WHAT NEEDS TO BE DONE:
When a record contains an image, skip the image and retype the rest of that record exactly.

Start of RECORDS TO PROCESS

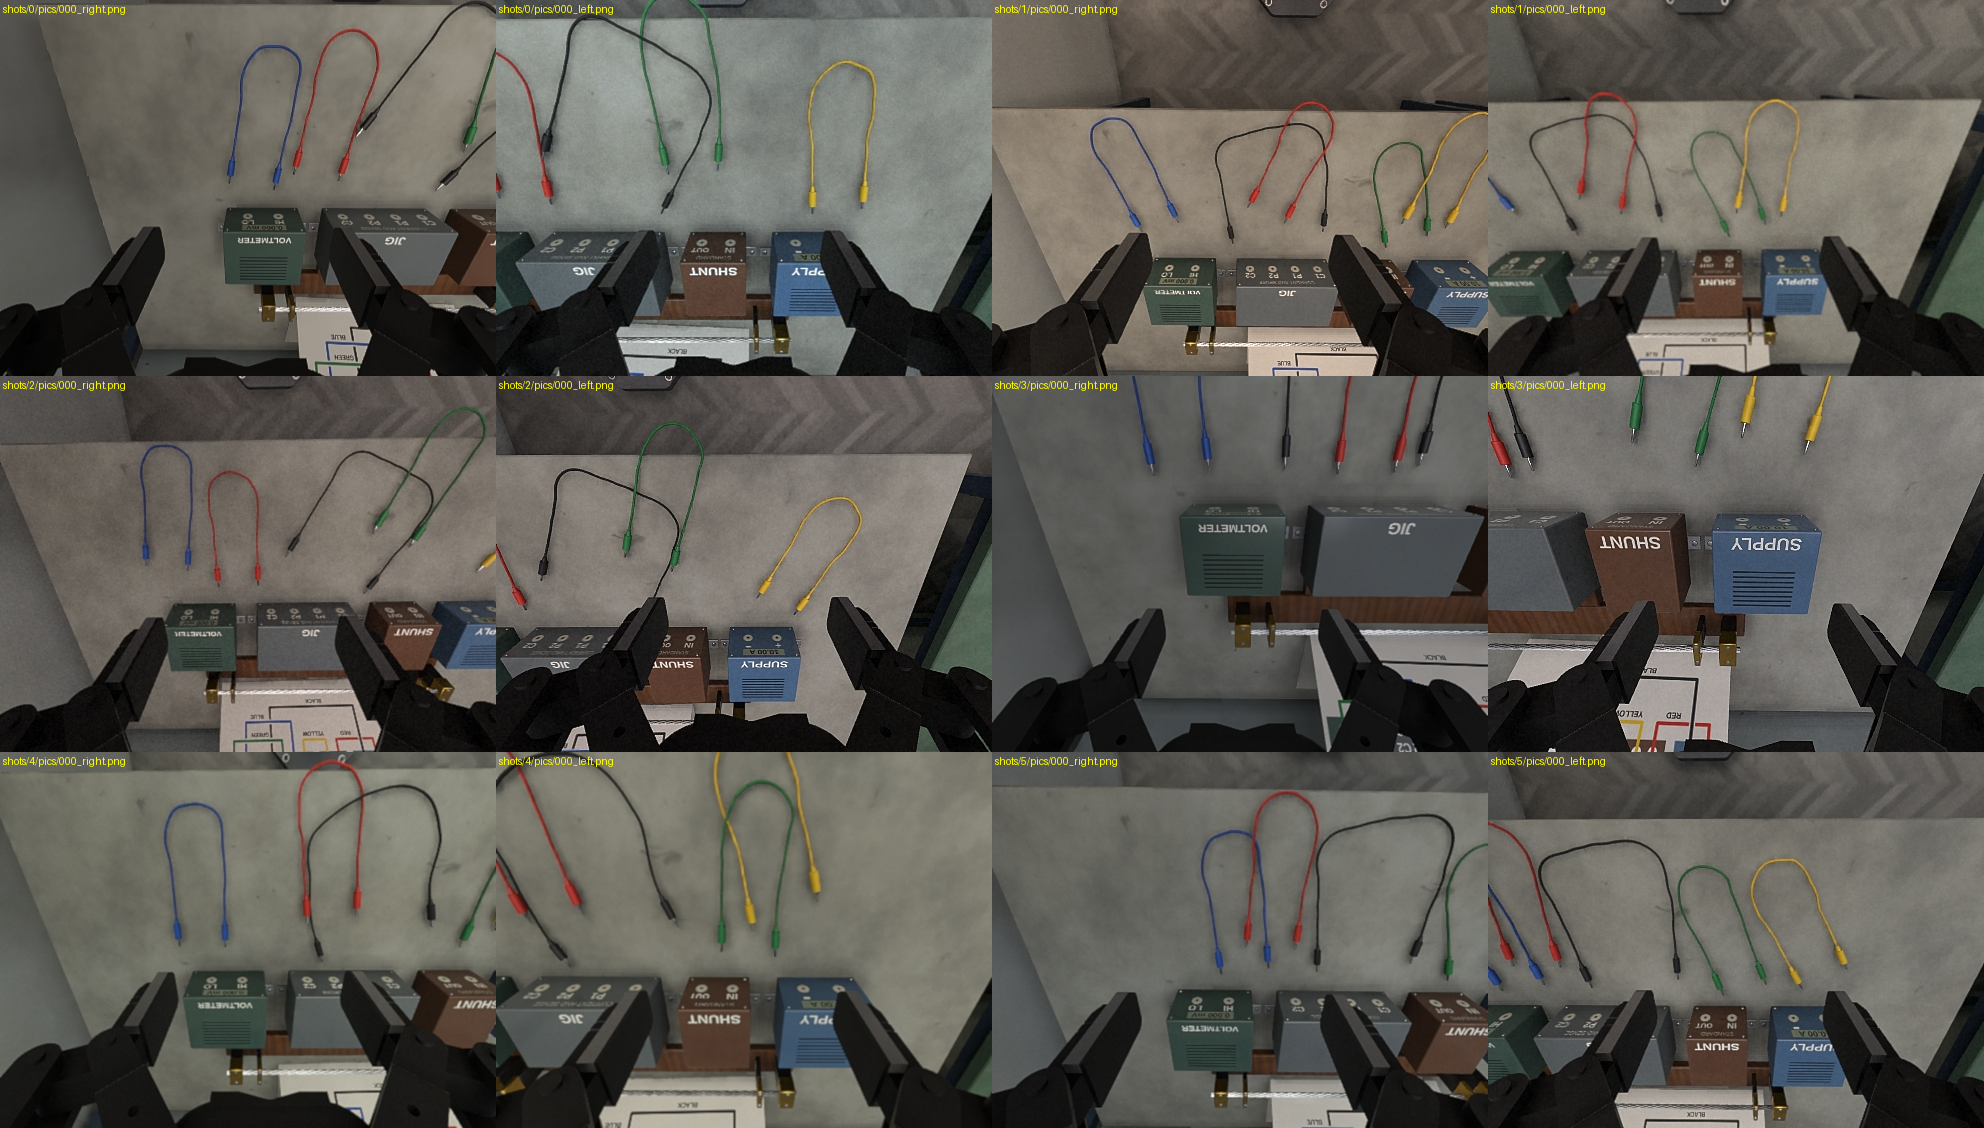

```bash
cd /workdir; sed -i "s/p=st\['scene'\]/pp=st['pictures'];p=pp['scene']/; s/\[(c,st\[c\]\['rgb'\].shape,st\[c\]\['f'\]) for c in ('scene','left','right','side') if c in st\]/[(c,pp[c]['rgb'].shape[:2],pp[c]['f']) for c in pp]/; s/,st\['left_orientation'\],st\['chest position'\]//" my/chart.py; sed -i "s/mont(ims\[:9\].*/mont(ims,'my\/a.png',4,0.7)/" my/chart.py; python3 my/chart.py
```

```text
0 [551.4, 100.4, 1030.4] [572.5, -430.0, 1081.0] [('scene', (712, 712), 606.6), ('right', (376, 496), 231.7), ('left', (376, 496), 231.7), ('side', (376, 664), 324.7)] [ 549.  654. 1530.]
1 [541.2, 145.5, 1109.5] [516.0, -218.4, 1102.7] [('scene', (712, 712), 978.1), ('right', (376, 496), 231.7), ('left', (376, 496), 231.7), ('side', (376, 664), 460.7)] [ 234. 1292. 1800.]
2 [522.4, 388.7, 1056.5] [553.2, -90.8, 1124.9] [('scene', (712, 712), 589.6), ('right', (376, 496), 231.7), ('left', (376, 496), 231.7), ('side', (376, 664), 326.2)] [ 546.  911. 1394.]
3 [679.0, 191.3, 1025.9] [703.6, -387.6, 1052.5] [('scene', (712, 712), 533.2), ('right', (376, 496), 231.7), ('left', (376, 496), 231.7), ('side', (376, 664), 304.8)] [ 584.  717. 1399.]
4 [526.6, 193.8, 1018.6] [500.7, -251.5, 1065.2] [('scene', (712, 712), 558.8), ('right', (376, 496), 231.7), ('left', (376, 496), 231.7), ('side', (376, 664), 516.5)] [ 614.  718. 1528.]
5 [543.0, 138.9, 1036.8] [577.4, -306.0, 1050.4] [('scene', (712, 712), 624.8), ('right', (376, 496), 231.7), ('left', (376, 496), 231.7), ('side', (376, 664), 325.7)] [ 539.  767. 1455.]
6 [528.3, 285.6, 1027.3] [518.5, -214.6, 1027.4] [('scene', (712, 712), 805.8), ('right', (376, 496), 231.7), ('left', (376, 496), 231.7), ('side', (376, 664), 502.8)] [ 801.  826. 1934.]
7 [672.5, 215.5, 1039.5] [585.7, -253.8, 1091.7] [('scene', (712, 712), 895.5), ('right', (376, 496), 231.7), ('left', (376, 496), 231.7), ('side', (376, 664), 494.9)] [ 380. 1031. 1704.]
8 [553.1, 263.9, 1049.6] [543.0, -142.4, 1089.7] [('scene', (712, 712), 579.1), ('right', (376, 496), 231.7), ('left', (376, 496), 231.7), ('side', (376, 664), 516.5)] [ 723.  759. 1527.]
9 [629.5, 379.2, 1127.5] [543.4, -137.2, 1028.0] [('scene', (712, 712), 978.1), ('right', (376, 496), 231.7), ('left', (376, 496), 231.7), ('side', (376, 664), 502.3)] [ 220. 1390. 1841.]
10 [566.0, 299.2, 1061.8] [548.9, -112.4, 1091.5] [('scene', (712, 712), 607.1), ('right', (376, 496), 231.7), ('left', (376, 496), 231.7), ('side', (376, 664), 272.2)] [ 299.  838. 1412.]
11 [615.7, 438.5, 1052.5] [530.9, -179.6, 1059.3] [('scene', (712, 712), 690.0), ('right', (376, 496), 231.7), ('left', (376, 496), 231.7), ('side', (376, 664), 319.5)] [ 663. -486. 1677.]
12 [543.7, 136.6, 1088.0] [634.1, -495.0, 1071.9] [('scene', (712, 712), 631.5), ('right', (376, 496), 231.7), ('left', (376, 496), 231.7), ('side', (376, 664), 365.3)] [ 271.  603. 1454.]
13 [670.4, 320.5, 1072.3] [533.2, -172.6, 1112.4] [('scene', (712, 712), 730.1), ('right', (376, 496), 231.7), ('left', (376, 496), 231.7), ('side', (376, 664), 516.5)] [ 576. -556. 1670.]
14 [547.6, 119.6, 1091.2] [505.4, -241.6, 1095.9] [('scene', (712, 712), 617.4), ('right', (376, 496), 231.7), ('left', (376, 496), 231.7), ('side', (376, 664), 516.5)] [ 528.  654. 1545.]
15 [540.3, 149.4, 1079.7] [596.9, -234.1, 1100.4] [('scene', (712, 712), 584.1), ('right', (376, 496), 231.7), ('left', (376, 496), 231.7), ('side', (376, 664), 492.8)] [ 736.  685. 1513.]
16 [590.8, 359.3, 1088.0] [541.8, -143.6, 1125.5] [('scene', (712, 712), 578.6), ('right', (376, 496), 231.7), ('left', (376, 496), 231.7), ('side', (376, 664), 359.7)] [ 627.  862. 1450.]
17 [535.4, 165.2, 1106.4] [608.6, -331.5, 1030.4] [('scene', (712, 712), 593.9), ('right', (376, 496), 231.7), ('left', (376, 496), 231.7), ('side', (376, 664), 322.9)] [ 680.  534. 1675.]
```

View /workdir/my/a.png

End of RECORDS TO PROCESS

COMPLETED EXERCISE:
```bash
cd /workdir; sed -i "s/p=st\['scene'\]/pp=st['pictures'];p=pp['scene']/; s/\[(c,st\[c\]\['rgb'\].shape,st\[c\]\['f'\]) for c in ('scene','left','right','side') if c in st\]/[(c,pp[c]['rgb'].shape[:2],pp[c]['f']) for c in pp]/; s/,st\['left_orientation'\],st\['chest position'\]//" my/chart.py; sed -i "s/mont(ims\[:9\].*/mont(ims,'my\/a.png',4,0.7)/" my/chart.py; python3 my/chart.py
```

```text
0 [551.4, 100.4, 1030.4] [572.5, -430.0, 1081.0] [('scene', (712, 712), 606.6), ('right', (376, 496), 231.7), ('left', (376, 496), 231.7), ('side', (376, 664), 324.7)] [ 549.  654. 1530.]
1 [541.2, 145.5, 1109.5] [516.0, -218.4, 1102.7] [('scene', (712, 712), 978.1), ('right', (376, 496), 231.7), ('left', (376, 496), 231.7), ('side', (376, 664), 460.7)] [ 234. 1292. 1800.]
2 [522.4, 388.7, 1056.5] [553.2, -90.8, 1124.9] [('scene', (712, 712), 589.6), ('right', (376, 496), 231.7), ('left', (376, 496), 231.7), ('side', (376, 664), 326.2)] [ 546.  911. 1394.]
3 [679.0, 191.3, 1025.9] [703.6, -387.6, 1052.5] [('scene', (712, 712), 533.2), ('right', (376, 496), 231.7), ('left', (376, 496), 231.7), ('side', (376, 664), 304.8)] [ 584.  717. 1399.]
4 [526.6, 193.8, 1018.6] [500.7, -251.5, 1065.2] [('scene', (712, 712), 558.8), ('right', (376, 496), 231.7), ('left', (376, 496), 231.7), ('side', (376, 664), 516.5)] [ 614.  718. 1528.]
5 [543.0, 138.9, 1036.8] [577.4, -306.0, 1050.4] [('scene', (712, 712), 624.8), ('right', (376, 496), 231.7), ('left', (376, 496), 231.7), ('side', (376, 664), 325.7)] [ 539.  767. 1455.]
6 [528.3, 285.6, 1027.3] [518.5, -214.6, 1027.4] [('scene', (712, 712), 805.8), ('right', (376, 496), 231.7), ('left', (376, 496), 231.7), ('side', (376, 664), 502.8)] [ 801.  826. 1934.]
7 [672.5, 215.5, 1039.5] [585.7, -253.8, 1091.7] [('scene', (712, 712), 895.5), ('right', (376, 496), 231.7), ('left', (376, 496), 231.7), ('side', (376, 664), 494.9)] [ 380. 1031. 1704.]
8 [553.1, 263.9, 1049.6] [543.0, -142.4, 1089.7] [('scene', (712, 712), 579.1), ('right', (376, 496), 231.7), ('left', (376, 496), 231.7), ('side', (376, 664), 516.5)] [ 723.  759. 1527.]
9 [629.5, 379.2, 1127.5] [543.4, -137.2, 1028.0] [('scene', (712, 712), 978.1), ('right', (376, 496), 231.7), ('left', (376, 496), 231.7), ('side', (376, 664), 502.3)] [ 220. 1390. 1841.]
10 [566.0, 299.2, 1061.8] [548.9, -112.4, 1091.5] [('scene', (712, 712), 607.1), ('right', (376, 496), 231.7), ('left', (376, 496), 231.7), ('side', (376, 664), 272.2)] [ 299.  838. 1412.]
11 [615.7, 438.5, 1052.5] [530.9, -179.6, 1059.3] [('scene', (712, 712), 690.0), ('right', (376, 496), 231.7), ('left', (376, 496), 231.7), ('side', (376, 664), 319.5)] [ 663. -486. 1677.]
12 [543.7, 136.6, 1088.0] [634.1, -495.0, 1071.9] [('scene', (712, 712), 631.5), ('right', (376, 496), 231.7), ('left', (376, 496), 231.7), ('side', (376, 664), 365.3)] [ 271.  603. 1454.]
13 [670.4, 320.5, 1072.3] [533.2, -172.6, 1112.4] [('scene', (712, 712), 730.1), ('right', (376, 496), 231.7), ('left', (376, 496), 231.7), ('side', (376, 664), 516.5)] [ 576. -556. 1670.]
14 [547.6, 119.6, 1091.2] [505.4, -241.6, 1095.9] [('scene', (712, 712), 617.4), ('right', (376, 496), 231.7), ('left', (376, 496), 231.7), ('side', (376, 664), 516.5)] [ 528.  654. 1545.]
15 [540.3, 149.4, 1079.7] [596.9, -234.1, 1100.4] [('scene', (712, 712), 584.1), ('right', (376, 496), 231.7), ('left', (376, 496), 231.7), ('side', (376, 664), 492.8)] [ 736.  685. 1513.]
16 [590.8, 359.3, 1088.0] [541.8, -143.6, 1125.5] [('scene', (712, 712), 578.6), ('right', (376, 496), 231.7), ('left', (376, 496), 231.7), ('side', (376, 664), 359.7)] [ 627.  862. 1450.]
17 [535.4, 165.2, 1106.4] [608.6, -331.5, 1030.4] [('scene', (712, 712), 593.9), ('right', (376, 496), 231.7), ('left', (376, 496), 231.7), ('side', (376, 664), 322.9)] [ 680.  534. 1675.]
```

View /workdir/my/a.png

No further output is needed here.